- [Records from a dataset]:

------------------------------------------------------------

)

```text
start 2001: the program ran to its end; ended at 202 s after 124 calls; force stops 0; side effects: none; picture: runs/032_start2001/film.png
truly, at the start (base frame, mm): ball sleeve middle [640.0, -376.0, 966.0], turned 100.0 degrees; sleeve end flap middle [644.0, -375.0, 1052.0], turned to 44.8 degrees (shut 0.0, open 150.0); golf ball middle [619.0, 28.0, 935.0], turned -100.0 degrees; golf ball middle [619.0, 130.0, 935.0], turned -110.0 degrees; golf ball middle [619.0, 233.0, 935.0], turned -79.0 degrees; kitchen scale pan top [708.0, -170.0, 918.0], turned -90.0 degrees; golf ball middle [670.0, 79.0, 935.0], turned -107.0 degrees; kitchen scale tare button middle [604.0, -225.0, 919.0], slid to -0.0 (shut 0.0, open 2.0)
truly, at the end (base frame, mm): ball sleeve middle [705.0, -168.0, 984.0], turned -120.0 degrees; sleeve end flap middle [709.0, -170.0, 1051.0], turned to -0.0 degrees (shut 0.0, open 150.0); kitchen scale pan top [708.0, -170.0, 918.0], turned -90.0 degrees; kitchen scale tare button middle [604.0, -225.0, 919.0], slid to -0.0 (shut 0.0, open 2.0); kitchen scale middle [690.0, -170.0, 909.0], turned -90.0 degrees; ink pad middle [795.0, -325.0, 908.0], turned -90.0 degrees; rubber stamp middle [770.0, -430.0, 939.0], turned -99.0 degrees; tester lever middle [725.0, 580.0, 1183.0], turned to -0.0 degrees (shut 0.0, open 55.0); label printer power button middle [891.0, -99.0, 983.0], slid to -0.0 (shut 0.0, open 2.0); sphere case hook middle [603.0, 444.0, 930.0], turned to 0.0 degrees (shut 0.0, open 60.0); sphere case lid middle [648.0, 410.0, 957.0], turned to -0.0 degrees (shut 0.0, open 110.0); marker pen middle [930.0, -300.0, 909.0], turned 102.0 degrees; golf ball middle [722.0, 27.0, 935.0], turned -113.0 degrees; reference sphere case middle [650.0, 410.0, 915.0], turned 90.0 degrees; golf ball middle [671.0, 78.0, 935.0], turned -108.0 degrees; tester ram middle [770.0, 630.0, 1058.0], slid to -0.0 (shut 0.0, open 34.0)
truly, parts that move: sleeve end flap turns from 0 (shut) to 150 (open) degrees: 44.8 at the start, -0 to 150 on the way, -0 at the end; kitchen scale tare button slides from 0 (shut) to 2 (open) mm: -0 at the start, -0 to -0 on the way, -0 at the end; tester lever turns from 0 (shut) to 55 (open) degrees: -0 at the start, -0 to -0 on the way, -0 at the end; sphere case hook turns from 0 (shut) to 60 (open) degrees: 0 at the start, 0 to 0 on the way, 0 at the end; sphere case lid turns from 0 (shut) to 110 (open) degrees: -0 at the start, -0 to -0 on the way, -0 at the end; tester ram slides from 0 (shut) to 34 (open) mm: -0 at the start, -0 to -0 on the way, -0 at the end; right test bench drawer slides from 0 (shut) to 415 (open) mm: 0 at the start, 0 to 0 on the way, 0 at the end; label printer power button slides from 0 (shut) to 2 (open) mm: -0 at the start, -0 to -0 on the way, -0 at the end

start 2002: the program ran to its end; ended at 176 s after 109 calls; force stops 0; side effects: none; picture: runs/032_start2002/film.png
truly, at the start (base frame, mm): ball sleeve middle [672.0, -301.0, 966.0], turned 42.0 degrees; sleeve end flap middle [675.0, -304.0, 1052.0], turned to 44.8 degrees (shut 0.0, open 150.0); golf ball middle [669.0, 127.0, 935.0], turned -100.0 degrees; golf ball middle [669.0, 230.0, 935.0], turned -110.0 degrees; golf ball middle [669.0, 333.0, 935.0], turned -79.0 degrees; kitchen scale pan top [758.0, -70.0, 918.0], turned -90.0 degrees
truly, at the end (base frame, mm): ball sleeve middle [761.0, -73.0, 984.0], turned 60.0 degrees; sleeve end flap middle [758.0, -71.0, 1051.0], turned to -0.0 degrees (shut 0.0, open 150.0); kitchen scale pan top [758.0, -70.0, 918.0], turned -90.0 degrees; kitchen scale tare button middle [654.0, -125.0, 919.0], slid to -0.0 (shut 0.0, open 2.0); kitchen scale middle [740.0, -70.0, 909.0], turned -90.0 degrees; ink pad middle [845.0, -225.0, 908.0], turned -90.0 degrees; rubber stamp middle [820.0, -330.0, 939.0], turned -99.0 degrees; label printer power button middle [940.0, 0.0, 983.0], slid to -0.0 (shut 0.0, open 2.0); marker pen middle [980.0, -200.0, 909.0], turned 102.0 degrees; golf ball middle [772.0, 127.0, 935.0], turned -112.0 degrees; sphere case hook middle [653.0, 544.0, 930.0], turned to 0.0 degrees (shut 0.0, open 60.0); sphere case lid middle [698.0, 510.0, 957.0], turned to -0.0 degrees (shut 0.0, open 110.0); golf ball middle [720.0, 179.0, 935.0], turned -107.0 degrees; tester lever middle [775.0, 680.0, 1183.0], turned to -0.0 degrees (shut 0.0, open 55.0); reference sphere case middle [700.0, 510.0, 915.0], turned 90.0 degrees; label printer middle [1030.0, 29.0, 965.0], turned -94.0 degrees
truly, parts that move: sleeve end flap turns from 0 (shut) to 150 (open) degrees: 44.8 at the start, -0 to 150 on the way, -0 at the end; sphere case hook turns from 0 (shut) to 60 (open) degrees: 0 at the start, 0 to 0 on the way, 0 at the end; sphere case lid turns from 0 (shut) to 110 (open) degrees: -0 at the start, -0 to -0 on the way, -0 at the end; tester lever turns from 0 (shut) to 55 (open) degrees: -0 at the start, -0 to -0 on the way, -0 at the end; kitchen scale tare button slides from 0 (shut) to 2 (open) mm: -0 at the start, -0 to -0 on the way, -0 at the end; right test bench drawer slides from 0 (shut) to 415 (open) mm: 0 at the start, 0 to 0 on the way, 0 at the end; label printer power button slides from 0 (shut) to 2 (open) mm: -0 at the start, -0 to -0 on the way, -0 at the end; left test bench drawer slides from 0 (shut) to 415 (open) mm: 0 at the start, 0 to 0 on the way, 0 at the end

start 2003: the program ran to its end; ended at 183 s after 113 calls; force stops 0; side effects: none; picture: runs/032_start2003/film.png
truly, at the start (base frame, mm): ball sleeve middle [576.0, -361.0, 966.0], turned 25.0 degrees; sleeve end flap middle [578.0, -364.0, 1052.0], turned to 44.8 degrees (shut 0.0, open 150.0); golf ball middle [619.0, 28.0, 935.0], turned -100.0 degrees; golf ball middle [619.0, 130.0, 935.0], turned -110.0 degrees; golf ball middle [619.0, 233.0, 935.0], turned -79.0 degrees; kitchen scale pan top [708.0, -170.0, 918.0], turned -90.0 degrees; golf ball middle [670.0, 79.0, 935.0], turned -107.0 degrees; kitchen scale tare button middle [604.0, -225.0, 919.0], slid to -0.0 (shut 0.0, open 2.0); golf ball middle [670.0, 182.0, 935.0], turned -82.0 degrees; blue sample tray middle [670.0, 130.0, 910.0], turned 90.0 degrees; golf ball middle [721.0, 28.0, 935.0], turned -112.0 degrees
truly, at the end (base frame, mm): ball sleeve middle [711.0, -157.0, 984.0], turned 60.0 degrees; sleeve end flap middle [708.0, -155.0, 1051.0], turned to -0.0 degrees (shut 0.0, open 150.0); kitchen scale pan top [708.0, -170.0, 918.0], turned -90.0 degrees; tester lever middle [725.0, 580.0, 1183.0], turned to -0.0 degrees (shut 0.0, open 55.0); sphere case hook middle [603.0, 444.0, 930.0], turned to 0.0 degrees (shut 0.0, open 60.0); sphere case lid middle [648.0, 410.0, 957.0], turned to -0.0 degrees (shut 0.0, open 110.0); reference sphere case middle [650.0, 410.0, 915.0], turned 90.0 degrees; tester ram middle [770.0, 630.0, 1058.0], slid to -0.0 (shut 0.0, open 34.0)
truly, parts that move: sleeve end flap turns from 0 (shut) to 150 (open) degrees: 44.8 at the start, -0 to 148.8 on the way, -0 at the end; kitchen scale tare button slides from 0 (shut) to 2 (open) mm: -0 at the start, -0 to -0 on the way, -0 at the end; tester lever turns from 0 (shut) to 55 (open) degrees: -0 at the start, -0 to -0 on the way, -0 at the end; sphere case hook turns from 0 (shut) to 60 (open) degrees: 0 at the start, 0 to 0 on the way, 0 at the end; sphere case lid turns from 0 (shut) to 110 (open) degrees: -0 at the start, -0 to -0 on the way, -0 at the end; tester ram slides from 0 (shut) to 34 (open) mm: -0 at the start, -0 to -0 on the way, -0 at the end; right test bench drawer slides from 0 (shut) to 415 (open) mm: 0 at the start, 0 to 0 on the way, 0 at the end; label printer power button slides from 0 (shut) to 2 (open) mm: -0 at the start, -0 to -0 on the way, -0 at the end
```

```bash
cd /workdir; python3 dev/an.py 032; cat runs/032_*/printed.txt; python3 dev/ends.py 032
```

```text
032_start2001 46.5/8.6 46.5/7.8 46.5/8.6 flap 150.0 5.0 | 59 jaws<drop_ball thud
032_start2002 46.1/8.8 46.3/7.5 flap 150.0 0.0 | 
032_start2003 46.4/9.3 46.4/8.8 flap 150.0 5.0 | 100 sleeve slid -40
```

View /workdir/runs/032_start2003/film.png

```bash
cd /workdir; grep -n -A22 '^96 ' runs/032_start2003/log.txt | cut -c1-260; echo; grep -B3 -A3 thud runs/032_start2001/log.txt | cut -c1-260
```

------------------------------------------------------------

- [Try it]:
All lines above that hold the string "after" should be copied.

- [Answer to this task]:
start 2001: the program ran to its end; ended at 202 s after 124 calls; force stops 0; side effects: none; picture: runs/032_start2001/film.png
start 2002: the program ran to its end; ended at 176 s after 109 calls; force stops 0; side effects: none; picture: runs/032_start2002/film.png
start 2003: the program ran to its end; ended at 183 s after 113 calls; force stops 0; side effects: none; picture: runs/032_start2003/film.png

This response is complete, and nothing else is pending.